Cell chirality is an intrinsic property of individual cells, and Myo31DF switches the direction of cell chirality. Left: wild-type embryos show rightward looping of the hindgut and dextral cell chirality. Middle: in Myo31DF mutant embryos, both the hindgut looping and cell chirality are inverted. Right: when cells expressing wild-type Myo31DF are randomly introduced into the Myo31DF hindgut, only the cells expressing wild-type Myo31DF show the normal dextral chirality, indicating that cell chirality is formed intrinsically in each cell.

Figure 5.

Cell chirality in snails and C. elegans. (a) Upper: in Lymnaea, the blastomere spindles slant clockwise as viewed from the animal pole at the four-cell stage, and blastomeres are rearranged clockwise at the eight-cell stage. Bottom: Pulmonata is a snail species with counter clockwise-coiling shells and internal organs that mirror those of Lymnaea. In Pulmonata, blastomere spindles slant anticlockwise as viewed from the animal pole, resulting in a counter clockwise blastomere rearrangement at the eight-cell stage. In both cases, blastomere chirality determines the shell coiling direction and LR asymmetry of the body. Schema is adopted from Shibazaki et al. [39]. (b) Top: in C. elegans, mitotic spindles are skewed during the transition from four cells to six cells. Bottom: at the six-cell stage, changing the LR-asymmetric arrangement of blastomeres to their mirror-image positions results in situs inversus. Thus, in both snails and C. elegans, blastomere chirality is completely responsible for the subsequent LR-asymmetric development.
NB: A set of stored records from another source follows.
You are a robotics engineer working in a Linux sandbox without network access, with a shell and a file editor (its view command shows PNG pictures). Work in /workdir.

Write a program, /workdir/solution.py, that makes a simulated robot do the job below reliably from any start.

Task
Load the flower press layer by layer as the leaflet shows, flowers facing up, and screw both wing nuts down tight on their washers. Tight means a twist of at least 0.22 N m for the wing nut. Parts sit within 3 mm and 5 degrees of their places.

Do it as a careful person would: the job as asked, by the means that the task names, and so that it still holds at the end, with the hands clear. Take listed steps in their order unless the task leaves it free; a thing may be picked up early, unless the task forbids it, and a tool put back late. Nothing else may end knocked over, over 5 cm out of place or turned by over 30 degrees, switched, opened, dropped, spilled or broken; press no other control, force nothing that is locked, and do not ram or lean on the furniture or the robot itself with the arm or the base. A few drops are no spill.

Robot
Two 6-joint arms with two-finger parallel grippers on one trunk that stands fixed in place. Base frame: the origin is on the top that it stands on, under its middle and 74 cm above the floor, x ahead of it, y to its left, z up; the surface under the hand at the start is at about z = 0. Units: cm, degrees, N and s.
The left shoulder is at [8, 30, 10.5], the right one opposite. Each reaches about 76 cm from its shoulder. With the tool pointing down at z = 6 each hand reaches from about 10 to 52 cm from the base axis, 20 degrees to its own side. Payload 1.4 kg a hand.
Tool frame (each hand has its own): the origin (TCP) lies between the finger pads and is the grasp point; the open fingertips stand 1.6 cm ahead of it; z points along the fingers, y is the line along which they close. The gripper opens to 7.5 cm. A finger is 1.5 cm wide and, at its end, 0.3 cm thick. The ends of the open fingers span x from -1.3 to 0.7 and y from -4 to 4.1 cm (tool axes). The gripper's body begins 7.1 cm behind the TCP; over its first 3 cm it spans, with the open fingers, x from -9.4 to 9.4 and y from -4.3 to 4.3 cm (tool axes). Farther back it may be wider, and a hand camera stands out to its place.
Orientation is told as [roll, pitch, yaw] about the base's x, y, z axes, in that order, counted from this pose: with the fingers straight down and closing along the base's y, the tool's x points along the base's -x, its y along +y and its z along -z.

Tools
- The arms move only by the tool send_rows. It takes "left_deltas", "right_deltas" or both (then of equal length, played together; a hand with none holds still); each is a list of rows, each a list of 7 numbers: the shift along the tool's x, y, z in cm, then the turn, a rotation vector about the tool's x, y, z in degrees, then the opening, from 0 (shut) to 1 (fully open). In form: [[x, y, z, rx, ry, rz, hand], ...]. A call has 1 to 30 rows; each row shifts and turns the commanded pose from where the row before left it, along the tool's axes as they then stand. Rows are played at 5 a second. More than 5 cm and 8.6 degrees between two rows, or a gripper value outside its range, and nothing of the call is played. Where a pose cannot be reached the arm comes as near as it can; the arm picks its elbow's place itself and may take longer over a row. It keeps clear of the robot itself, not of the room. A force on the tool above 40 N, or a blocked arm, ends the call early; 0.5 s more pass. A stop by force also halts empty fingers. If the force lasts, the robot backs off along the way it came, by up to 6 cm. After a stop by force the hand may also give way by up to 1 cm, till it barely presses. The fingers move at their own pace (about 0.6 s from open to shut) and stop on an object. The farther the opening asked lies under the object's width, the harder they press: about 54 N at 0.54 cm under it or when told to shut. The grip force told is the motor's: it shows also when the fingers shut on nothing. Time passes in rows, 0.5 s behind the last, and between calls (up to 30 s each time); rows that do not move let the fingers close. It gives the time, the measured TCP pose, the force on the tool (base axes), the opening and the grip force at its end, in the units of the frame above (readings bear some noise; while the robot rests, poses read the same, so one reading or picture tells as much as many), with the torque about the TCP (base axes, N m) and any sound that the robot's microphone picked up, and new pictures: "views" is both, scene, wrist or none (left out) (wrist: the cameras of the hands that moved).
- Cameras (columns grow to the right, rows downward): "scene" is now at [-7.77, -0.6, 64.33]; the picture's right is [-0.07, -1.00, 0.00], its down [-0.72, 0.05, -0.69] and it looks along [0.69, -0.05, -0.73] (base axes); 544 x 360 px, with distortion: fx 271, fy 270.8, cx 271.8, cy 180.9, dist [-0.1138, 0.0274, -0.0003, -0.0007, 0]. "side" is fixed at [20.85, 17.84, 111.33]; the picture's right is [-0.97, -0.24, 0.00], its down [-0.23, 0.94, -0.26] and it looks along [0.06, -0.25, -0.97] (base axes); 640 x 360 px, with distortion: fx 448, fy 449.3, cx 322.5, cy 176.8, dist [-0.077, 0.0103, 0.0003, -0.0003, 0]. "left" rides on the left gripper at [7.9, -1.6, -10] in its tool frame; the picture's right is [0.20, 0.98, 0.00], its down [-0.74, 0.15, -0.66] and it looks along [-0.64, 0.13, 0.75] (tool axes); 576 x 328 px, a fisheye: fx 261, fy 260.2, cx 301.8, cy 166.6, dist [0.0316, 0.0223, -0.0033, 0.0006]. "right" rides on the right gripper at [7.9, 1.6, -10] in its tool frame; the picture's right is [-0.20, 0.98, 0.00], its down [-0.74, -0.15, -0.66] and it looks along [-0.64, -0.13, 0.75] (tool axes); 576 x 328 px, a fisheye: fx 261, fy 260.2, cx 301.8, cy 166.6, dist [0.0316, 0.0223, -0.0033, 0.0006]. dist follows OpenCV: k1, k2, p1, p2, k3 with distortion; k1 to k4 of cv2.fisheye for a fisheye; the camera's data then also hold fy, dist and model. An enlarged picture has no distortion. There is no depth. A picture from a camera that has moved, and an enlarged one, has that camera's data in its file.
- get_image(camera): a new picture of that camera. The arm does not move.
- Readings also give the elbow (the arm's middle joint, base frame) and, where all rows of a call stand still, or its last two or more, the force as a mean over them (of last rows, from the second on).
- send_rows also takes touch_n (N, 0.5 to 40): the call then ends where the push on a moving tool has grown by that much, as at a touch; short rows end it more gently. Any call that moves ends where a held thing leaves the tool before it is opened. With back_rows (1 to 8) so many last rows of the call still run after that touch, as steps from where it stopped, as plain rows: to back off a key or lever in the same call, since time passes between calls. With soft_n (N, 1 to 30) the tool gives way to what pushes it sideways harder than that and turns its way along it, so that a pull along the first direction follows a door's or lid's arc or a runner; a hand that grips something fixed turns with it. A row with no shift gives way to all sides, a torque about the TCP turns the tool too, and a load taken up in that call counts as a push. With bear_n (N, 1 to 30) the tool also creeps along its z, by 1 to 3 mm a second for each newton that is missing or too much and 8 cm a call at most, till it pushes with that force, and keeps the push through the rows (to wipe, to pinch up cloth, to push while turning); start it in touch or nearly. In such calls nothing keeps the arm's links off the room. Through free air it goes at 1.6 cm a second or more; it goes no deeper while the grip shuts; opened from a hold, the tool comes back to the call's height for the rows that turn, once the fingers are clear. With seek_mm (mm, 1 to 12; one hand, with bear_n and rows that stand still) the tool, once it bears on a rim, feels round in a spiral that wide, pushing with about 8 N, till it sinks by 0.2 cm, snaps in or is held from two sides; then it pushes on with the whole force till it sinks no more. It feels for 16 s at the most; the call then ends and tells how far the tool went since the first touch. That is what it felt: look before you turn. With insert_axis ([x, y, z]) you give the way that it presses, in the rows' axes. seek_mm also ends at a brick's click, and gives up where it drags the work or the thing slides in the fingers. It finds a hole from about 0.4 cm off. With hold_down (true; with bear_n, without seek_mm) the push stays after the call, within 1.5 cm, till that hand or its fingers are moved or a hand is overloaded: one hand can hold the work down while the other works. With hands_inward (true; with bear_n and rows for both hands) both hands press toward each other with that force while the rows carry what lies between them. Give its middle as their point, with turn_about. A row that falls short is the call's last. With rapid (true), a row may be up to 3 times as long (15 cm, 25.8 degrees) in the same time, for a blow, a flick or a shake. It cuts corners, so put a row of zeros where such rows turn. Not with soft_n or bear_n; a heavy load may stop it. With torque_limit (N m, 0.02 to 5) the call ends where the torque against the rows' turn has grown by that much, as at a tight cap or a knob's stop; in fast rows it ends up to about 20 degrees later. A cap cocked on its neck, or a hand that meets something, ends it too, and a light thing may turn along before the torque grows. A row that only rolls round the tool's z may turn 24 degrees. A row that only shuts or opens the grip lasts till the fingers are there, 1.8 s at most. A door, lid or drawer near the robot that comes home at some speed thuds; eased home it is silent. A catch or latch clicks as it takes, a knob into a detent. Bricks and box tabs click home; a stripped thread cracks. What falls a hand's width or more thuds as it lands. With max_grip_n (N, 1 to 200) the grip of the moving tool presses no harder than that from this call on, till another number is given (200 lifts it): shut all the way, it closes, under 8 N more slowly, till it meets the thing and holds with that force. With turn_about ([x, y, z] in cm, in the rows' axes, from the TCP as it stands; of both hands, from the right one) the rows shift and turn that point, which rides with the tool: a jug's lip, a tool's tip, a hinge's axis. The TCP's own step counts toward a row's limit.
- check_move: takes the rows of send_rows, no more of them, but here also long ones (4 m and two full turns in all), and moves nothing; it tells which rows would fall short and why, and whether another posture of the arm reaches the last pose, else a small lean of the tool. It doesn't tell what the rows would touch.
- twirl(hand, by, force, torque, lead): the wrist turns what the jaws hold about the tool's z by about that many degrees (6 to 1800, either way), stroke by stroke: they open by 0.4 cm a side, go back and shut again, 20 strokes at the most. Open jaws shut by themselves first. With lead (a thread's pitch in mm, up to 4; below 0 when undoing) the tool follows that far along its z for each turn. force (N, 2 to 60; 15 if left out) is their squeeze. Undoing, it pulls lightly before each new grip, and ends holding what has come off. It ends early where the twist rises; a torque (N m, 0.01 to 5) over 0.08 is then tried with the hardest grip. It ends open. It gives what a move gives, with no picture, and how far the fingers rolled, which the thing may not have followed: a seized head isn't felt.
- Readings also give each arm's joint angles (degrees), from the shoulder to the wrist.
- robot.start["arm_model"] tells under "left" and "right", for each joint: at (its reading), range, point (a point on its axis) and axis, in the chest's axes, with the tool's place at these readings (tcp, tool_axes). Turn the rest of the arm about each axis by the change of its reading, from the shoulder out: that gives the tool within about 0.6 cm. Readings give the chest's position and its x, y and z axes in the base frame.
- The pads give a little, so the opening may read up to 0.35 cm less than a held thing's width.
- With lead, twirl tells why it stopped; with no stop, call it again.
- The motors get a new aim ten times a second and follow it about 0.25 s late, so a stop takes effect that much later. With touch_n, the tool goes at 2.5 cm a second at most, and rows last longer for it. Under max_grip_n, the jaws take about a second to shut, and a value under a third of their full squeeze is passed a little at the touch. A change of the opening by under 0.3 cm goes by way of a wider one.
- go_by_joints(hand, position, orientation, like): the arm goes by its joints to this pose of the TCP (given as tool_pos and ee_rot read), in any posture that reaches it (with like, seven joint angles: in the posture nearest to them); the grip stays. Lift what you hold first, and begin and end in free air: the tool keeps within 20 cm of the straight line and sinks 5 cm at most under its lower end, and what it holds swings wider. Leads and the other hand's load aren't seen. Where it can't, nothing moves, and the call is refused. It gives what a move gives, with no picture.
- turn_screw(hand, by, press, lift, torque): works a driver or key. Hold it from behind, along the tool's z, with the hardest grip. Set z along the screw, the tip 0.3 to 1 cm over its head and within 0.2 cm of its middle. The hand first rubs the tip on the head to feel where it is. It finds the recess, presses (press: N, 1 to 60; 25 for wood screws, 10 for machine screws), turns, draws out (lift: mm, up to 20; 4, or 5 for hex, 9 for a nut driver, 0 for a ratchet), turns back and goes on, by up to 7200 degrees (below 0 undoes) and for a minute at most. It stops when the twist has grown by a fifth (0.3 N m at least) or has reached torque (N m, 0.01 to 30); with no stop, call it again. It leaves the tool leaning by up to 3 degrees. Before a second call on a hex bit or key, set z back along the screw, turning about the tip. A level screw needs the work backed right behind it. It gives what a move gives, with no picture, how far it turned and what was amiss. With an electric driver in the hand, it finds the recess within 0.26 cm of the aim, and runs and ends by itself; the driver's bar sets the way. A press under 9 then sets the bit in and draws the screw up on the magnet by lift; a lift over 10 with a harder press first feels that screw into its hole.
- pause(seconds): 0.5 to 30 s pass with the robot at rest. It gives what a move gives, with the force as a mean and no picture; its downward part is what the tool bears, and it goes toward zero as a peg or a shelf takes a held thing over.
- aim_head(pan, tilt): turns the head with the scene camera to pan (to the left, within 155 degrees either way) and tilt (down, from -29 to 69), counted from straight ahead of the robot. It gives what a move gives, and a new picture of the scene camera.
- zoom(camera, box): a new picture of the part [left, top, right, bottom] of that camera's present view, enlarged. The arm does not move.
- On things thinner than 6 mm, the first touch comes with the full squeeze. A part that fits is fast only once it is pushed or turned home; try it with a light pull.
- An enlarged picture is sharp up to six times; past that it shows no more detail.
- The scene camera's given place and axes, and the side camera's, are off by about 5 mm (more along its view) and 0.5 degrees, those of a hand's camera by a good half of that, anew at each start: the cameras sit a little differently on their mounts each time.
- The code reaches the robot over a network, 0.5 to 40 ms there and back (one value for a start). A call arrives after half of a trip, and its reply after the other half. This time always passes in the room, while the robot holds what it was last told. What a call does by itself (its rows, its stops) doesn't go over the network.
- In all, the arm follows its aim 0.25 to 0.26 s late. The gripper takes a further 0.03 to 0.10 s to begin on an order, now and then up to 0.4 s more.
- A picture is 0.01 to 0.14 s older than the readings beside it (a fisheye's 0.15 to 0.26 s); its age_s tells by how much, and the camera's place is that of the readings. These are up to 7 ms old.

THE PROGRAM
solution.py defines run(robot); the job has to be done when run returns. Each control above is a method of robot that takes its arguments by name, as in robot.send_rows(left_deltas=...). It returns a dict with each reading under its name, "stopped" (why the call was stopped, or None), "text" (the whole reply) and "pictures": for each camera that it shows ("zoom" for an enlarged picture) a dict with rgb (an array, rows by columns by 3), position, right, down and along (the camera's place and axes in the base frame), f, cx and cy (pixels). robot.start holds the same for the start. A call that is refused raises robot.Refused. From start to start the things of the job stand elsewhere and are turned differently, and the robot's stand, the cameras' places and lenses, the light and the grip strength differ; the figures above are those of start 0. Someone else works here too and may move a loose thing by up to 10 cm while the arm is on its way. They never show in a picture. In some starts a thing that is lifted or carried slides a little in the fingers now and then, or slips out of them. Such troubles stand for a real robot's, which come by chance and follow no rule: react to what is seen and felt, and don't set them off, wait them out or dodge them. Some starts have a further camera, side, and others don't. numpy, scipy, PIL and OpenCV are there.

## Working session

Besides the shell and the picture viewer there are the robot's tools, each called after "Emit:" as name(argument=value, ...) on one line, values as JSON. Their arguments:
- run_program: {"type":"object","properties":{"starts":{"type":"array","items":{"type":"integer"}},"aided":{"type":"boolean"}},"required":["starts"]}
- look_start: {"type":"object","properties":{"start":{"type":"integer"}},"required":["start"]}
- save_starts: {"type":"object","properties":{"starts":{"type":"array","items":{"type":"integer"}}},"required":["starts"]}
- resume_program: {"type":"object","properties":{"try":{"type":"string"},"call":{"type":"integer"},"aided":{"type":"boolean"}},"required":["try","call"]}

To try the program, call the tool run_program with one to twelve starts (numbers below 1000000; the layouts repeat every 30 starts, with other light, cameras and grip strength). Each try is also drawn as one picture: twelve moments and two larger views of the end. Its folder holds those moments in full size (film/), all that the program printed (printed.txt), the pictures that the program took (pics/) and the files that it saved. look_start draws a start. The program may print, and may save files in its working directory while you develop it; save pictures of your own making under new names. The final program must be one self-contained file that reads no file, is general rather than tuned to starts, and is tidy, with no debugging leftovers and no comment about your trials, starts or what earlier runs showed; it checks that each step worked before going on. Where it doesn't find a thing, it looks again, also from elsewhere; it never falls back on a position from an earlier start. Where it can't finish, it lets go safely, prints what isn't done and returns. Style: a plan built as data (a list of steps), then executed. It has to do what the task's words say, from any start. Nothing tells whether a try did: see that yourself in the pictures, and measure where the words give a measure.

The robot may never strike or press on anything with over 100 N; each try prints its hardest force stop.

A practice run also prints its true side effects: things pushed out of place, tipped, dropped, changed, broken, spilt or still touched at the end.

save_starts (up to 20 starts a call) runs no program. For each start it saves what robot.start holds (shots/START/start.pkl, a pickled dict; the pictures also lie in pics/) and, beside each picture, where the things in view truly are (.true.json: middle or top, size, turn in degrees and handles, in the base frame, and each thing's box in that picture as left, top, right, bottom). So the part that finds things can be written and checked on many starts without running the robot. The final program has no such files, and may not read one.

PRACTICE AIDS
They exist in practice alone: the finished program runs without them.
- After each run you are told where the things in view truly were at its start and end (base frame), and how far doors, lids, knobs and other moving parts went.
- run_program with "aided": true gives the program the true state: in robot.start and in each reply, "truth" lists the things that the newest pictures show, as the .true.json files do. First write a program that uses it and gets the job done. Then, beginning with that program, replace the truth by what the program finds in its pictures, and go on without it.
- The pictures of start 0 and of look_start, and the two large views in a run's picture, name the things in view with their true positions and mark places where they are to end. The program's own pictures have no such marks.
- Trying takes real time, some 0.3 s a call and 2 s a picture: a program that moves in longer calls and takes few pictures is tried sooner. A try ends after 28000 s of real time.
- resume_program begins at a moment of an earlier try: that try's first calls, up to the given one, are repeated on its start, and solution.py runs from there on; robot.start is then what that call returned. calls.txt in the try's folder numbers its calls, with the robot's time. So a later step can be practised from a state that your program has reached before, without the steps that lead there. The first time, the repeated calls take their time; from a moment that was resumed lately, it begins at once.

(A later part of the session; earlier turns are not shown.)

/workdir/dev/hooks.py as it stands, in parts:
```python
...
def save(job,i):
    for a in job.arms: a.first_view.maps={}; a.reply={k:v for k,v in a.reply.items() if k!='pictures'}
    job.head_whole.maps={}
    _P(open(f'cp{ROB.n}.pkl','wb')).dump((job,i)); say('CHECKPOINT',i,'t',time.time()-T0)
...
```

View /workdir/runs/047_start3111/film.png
Schema is adopted from Wood & Kershaw [40].

Figure 6.

Chiral shape and swirling of cultured mammalian cells. Left: cultured murine myoblasts (top) and vascular mesenchymal cells (bottom) demonstrate intrinsic chirality when plated on a substrate with a ring or stripe micropattern. Schemas are adopted from Wan et al. [49] and Chen et al. [50]. Right: fibroblasts from human foreskin seeded on a micropattern show anticlockwise chiral swirling. Radial actin fibres initially situated in a radial pattern eventually start to tilt rightward (top). The clockwise rotation of actin filaments in radial fibres generated by formin may cause the rightward tilting (bottom). Schemas are adopted from Tee et al. [42].

Figure 7.

The ‘F cell’ concept and LR asymmetric development in the absence of an LR axis. Left: in vertebrates, LR morphogenesis occurs according to an established body LR axis. Right: in Drosophila, chiral cells may behave like an F cell, which is analogous to the F molecule—a hypothetical LR determinant—at the cellular level and drive LR asymmetric development in individual organs, without establishing an LR axis of the whole embryo.